Uma mesa de bar. Dois amigos que talvez se conheçam há muito tempo, ou apenas estudem ou trabalhem juntos. Uma conversa ainda sóbria, mas já conduzida por dois ou três copos de cerveja.
-Eu não compreendo muito bem esta questão aí que o pessoal fala do existencialismo.
-O de Sartre?
-Por que? Tem mais que um existencialista?
-Tem vários. O próprio Heidegger é existencialista, na sua forma de ser o “ser”.
-Profundo, hein?
-Só lendo o cara para saber.
-Mas eu queria saber de Sartre mesmo. Por que se deus não existe, então porque somos responsáveis por qualquer coisa?
-Ora, está aí mesmo a questão.
-Como assim?
– Por que se Deus não existe, não há outra pessoa responsável por nossas ações. Então, cada escolha nossa é de responsabilidade da própria pessoa e de mais ninguém. Não tem santo, fenômeno ou Deus que seja para gente culpar.
-Ora, mas se Deus não existe, não temos ninguém para nos reportar…
-E nem para culpar pela nossa vida. Então se você é um sujeito que se deu mal na vida, se fudeu, a responsabilidade é única e exclusivamente sua. Por que você, segundo ele é claro, sempre escolhe, mesmo que escolha não escolher.
-Desta forma parece que cada escolha é um fardo.
-Mais que um fardo, um assassinato…
-Como assim?
-Mais ou menos, é como se fosse aquele filme…
-Qual?
-O Homem Aranha ?
-Mas como o Homem Aranha?
-Ao deixar passar o bandido que rouba o local que ele briga por dinheiro, Peter Parker, ao mesmo tempo, cria as condições do bandido matar seu tio. Sua escolha influi no seu mundo. E mais a frente, quando ele escolhe ser Homem Aranha, ele assume uma série de responsabilidades, além da maior e mais poderosa, a Liberdade. Tal como a frase “grandes poderes, traz grandes responsabilidades”.
-Quem disse isto? Sartre?
-Não o tio do Homem Aranha, qual era o nome dele mesmo?

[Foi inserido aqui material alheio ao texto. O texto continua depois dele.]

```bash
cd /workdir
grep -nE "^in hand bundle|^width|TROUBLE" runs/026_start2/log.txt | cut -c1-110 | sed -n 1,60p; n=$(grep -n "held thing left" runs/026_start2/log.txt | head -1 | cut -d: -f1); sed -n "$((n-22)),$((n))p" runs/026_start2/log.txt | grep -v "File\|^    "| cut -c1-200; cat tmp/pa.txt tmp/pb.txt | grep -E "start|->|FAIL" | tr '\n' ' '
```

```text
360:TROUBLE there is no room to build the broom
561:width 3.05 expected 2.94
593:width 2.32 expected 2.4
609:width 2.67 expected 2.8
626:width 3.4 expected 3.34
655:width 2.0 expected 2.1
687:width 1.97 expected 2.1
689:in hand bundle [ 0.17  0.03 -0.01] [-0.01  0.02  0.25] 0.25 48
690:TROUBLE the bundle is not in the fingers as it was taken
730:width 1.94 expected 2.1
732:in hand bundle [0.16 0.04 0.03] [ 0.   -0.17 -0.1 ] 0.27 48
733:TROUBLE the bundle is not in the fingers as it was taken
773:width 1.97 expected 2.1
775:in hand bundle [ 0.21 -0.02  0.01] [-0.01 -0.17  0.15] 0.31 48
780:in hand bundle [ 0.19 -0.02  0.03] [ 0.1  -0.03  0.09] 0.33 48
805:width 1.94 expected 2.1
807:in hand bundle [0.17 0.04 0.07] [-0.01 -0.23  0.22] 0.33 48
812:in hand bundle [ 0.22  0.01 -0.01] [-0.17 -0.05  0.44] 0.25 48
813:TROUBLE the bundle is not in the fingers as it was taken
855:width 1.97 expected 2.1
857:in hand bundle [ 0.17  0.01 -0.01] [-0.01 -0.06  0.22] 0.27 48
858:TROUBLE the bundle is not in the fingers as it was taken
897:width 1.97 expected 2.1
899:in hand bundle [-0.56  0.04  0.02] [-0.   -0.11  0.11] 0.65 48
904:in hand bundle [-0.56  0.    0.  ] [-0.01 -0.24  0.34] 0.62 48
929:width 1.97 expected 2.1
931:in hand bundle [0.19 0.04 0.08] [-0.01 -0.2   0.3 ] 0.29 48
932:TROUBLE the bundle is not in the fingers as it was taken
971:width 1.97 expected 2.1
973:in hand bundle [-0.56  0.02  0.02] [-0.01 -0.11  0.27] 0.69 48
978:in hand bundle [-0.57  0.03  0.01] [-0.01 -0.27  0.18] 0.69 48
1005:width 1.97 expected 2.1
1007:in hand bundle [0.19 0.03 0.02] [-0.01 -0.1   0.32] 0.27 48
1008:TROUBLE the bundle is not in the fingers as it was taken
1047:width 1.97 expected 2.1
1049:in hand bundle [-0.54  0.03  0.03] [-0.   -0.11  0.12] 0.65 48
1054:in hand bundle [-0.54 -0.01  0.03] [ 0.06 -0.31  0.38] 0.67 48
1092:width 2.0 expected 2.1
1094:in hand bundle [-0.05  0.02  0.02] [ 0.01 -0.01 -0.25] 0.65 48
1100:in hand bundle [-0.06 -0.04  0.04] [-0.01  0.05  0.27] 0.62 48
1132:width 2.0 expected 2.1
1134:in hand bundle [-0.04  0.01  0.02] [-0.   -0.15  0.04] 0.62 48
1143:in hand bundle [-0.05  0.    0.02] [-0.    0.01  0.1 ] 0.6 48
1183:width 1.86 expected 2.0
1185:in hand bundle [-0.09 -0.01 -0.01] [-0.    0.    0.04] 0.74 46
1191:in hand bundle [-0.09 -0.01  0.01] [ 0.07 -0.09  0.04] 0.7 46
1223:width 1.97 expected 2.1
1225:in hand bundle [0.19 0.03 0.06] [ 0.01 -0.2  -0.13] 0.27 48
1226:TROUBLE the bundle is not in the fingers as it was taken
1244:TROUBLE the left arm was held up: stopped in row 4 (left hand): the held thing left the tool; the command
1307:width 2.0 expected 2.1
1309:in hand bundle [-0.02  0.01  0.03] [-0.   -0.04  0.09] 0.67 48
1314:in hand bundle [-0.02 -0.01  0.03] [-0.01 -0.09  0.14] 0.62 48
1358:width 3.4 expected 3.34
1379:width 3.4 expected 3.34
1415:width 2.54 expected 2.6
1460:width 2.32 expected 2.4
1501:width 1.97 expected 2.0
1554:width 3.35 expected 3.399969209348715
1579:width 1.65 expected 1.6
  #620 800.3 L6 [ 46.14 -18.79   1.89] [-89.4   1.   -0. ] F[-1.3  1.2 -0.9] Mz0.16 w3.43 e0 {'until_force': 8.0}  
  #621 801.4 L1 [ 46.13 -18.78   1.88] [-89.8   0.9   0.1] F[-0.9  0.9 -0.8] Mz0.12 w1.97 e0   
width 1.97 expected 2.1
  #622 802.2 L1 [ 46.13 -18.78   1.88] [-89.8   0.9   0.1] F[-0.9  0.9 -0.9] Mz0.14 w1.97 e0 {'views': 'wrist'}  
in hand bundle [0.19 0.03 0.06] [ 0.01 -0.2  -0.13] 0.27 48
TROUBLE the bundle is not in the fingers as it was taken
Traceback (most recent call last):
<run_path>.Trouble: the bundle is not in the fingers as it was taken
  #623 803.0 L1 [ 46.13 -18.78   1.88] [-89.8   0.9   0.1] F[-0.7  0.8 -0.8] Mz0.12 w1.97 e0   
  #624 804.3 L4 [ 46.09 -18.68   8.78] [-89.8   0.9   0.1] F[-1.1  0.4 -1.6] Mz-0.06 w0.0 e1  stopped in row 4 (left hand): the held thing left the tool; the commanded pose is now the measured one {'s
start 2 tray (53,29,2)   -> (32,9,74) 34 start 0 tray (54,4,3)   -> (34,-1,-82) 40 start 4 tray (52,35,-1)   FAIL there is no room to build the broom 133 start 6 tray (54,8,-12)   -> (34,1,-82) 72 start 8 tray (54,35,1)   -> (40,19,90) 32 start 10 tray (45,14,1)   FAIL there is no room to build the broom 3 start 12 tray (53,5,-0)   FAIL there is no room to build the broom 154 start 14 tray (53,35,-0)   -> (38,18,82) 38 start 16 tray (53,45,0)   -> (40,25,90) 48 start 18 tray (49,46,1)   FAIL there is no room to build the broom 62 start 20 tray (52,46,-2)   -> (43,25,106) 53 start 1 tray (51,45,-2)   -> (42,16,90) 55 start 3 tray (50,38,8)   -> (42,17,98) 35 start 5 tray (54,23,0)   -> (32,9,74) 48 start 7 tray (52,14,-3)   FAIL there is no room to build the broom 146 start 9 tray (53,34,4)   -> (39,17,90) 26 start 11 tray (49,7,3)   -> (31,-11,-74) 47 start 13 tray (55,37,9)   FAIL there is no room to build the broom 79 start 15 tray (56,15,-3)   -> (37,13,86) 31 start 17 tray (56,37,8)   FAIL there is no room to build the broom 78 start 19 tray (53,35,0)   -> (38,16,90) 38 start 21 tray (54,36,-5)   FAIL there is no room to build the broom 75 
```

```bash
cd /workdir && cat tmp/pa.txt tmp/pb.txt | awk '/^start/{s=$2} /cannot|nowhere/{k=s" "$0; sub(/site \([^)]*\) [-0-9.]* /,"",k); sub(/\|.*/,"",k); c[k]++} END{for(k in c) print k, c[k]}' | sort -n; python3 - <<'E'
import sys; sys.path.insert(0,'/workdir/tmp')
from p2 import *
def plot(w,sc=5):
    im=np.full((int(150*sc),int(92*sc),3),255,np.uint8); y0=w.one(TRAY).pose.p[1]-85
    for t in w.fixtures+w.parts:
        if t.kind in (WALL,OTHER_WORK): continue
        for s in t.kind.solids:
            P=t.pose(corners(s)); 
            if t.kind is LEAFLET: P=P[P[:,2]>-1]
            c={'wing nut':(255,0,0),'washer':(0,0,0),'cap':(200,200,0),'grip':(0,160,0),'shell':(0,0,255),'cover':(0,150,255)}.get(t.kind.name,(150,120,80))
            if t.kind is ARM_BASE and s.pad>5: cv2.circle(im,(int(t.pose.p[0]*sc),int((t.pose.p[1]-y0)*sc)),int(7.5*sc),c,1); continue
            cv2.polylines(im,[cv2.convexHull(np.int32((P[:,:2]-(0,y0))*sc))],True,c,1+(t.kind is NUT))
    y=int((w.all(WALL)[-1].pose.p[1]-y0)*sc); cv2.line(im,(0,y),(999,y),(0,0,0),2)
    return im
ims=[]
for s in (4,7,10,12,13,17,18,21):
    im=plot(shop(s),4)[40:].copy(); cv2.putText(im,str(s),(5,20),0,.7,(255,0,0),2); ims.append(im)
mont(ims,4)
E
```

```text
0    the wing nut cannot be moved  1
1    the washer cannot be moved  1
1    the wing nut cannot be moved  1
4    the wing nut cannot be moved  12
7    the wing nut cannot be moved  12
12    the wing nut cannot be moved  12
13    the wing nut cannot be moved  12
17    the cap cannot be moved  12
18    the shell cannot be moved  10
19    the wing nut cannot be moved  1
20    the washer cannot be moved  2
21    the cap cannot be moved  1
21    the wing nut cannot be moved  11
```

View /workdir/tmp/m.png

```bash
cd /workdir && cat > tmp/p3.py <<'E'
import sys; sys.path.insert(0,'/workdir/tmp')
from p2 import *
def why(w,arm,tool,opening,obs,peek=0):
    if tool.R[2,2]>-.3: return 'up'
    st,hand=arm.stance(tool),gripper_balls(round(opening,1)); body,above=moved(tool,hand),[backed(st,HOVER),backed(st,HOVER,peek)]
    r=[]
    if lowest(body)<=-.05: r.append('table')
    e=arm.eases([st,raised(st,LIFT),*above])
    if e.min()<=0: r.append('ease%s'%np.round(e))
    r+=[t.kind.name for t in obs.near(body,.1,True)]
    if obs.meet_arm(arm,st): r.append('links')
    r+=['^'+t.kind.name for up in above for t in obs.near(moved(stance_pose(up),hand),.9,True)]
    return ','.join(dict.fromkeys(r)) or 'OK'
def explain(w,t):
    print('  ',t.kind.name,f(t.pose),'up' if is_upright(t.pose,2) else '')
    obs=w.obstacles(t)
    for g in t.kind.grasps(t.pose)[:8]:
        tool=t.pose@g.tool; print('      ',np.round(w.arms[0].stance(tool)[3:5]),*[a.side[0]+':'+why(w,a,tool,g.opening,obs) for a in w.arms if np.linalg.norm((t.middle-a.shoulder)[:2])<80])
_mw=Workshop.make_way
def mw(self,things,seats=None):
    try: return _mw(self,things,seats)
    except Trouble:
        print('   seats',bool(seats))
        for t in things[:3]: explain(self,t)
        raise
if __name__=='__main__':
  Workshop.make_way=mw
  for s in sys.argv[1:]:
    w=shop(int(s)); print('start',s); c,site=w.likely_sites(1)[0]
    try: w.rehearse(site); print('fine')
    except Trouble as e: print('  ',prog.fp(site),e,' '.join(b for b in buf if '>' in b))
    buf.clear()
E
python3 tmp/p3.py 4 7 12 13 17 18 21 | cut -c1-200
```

-Não sei, eu não vejo Homem Aranha, gosto mais duma coisa assim, digamos, menos Holywoodiana.
-Ta ok, não gosta de Homem Aranha mas não saca nada de Sartre…
-Ei, peraí, não é porque eu não entendo de Sartre que eu não possa pensar. Afinal de contas eu sou de teatro, aposto que você não entende necas de Brecht, por exemplo.
-Isto é verdade, o pouco que eu sei é que ele queria atingir as massas, coisas que o Homem Aranha fez muito melhor que ele.
-Ei peraí, mas o Homem Aranha não faz a gente refletir mais do que a Ana Maria Braga no Mais Você .
-Olha, você fica se vangloriando que é do teatro cabeção, mas eu vou te falar uma coisa. Aristófanes era o Zorra Total da Grécia Antiga. Se ele tivesse vivo hoje, iria querer mesmo é escrever para televisão. Aliás, digo mais, Platão, Goethe e Nietszche iam para o teatro porque ele era televisão da época. Os Doze Trabalhos de Hércules está mais para o Missão Impossível 3 do que para Ulisses de James Joyce.
-Fala sério, você ta viajando. Os gregos pensavam sobre as coisas mais distintas e criaram a filosofia, a democracia, a Astronomia.
-Ta ok, se você não quer acreditar que os caras queriam ver a novela das 8 , pelo menos tem que se render ao fato que eles, bem eles…
-O que agora?
-Ora vai me dizer que você não sabe?
-Do que?
-Ora, eles eram todos homossexuais.
-Ah, pera lá.
-Era, vai me dizer que não eram? Dizem que os Espartanos até incentivavam o amor na tropa, pros caras protegerem o próximo com toda a emoção e carinho.
-Bom, isto pode até ser, mas o conceito era diferente! Não é a mesma coisa.
-E lá homossexualismo é conceito, homossexualismo é quem gosta de Homem, porra!
-Mas os gregos não eram efeminandos, pelo contrário.
-Taí eu sempre achei estes bombados de academia meio espartanos. Vai Esparta!
-Faz o seguinte.
-O Que?
-Vamos pedir a saideira que esta conversa não ta rendendo. Fora que isso é preconceituoso.
-Como não tá rendendo? Se calhar dava até uma crônica, ou um conto… Sei lá.